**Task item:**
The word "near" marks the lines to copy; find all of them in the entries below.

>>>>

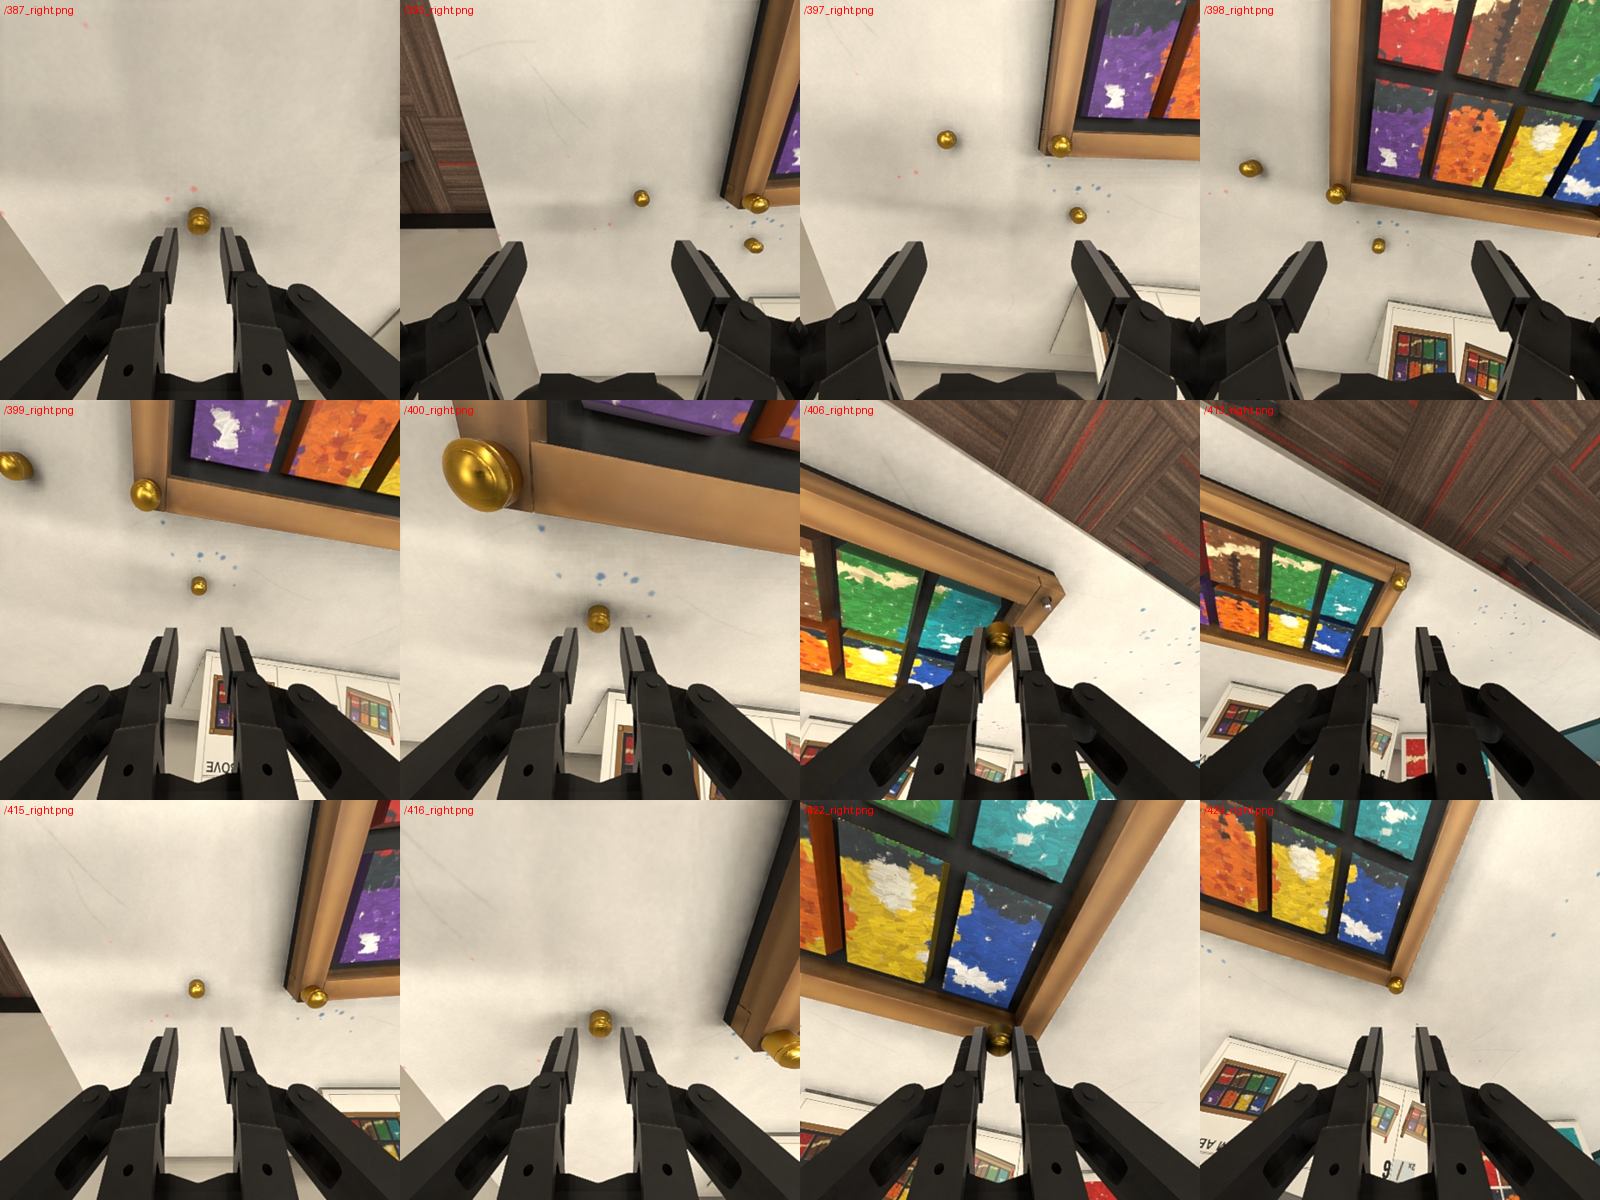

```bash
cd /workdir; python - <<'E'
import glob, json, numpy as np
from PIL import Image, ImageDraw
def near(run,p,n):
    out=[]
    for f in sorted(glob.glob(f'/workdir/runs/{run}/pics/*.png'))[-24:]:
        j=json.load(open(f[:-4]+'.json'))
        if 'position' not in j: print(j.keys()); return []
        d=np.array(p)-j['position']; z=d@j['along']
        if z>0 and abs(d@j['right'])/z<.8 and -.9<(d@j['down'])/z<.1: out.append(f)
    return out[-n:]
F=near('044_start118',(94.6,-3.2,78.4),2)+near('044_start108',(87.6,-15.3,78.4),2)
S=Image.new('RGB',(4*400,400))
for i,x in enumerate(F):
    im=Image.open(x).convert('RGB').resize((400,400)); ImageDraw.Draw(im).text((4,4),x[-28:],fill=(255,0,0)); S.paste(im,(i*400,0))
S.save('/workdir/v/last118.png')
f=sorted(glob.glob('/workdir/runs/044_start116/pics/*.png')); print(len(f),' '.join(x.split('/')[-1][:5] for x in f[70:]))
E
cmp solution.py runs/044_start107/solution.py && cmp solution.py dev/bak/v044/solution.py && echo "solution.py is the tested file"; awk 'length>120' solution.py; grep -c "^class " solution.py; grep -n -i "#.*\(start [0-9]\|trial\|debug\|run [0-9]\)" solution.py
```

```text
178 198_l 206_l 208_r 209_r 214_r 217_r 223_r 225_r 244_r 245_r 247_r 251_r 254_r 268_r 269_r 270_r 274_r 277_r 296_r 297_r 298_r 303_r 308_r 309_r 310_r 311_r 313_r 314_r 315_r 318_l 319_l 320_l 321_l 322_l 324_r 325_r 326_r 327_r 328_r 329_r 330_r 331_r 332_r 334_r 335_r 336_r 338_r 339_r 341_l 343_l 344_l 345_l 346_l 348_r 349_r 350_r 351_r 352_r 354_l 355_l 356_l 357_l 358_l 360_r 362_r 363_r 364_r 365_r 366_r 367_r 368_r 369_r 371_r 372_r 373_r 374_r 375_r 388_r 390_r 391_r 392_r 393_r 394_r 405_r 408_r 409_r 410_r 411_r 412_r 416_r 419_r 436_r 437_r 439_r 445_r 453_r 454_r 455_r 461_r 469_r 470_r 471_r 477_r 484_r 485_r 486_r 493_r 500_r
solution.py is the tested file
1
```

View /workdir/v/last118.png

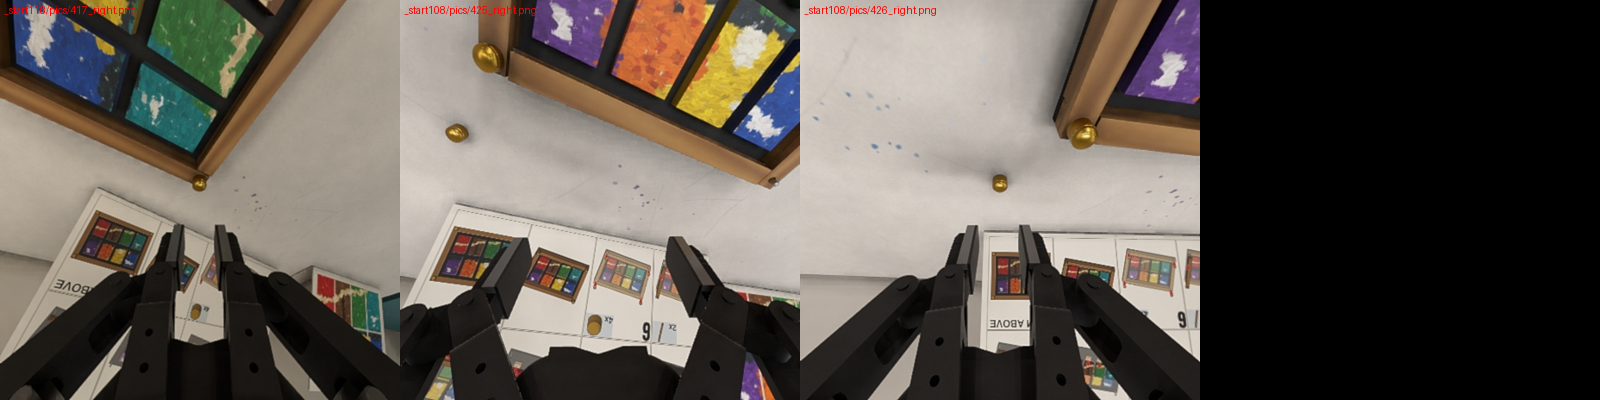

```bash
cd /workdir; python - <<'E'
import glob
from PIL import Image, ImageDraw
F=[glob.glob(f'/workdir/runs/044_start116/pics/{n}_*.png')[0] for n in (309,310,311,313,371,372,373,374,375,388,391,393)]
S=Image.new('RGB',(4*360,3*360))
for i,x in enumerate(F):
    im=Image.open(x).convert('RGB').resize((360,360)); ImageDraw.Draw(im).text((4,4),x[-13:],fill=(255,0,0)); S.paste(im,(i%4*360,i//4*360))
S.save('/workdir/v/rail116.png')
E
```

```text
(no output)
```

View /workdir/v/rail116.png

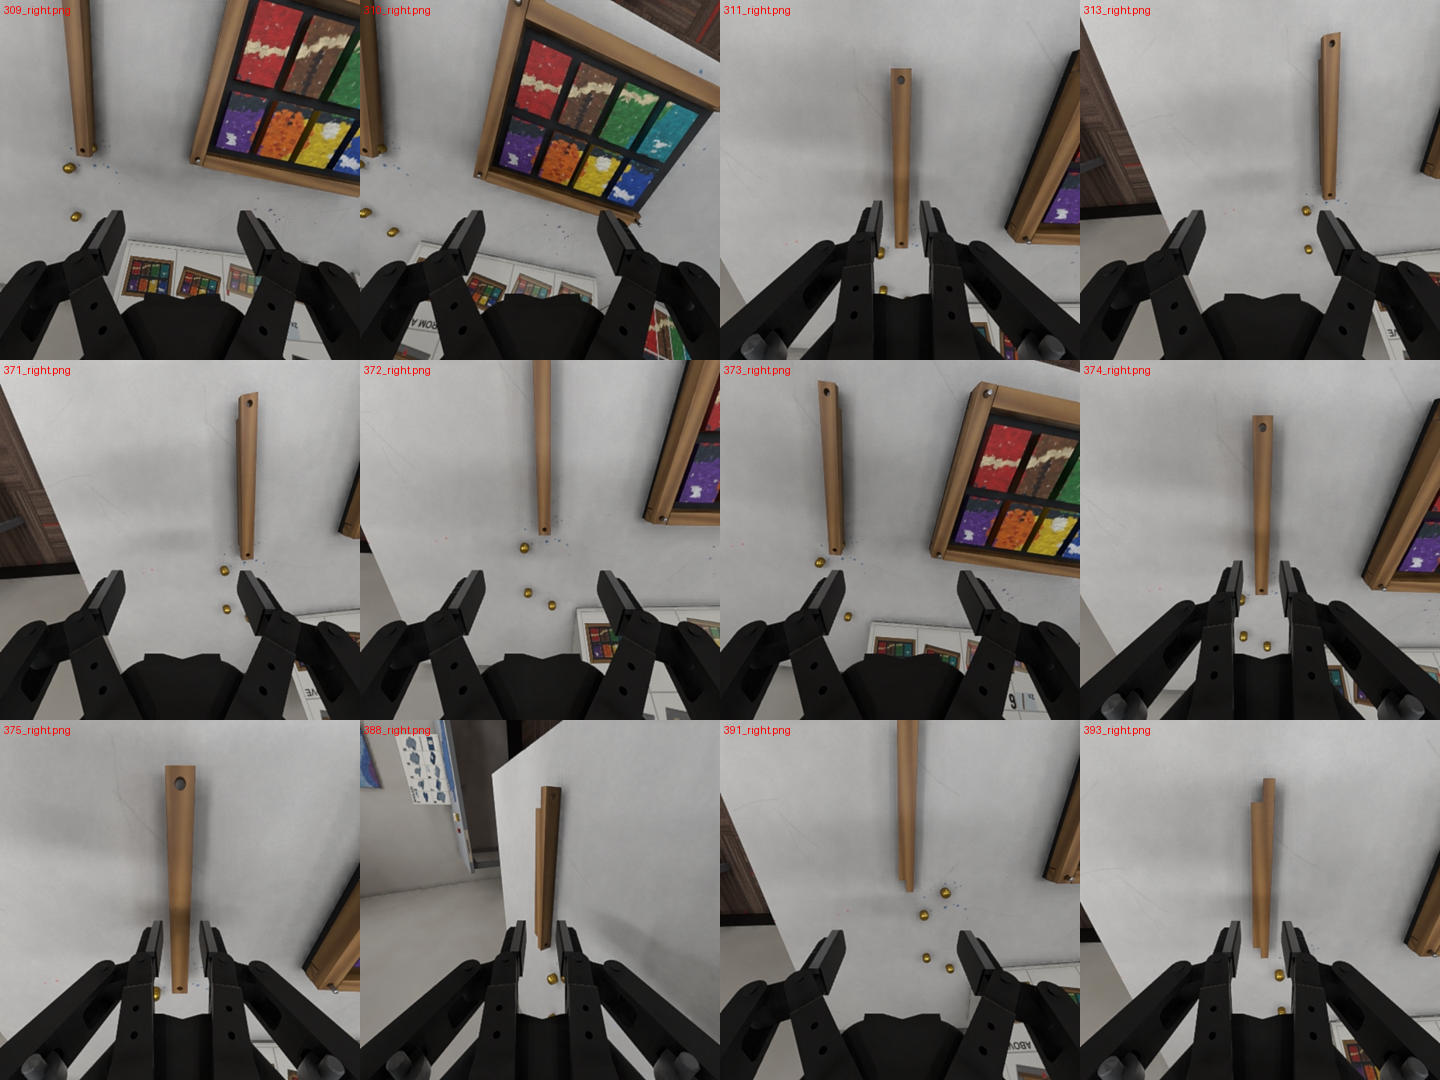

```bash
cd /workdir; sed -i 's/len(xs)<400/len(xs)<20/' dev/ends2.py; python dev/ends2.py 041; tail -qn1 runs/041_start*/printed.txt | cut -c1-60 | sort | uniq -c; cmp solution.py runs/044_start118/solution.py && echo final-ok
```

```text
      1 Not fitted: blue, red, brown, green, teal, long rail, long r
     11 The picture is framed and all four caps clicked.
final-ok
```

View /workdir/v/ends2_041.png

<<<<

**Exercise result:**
def near(run,p,n):
F=near('044_start118',(94.6,-3.2,78.4),2)+near('044_start108',(87.6,-15.3,78.4),2)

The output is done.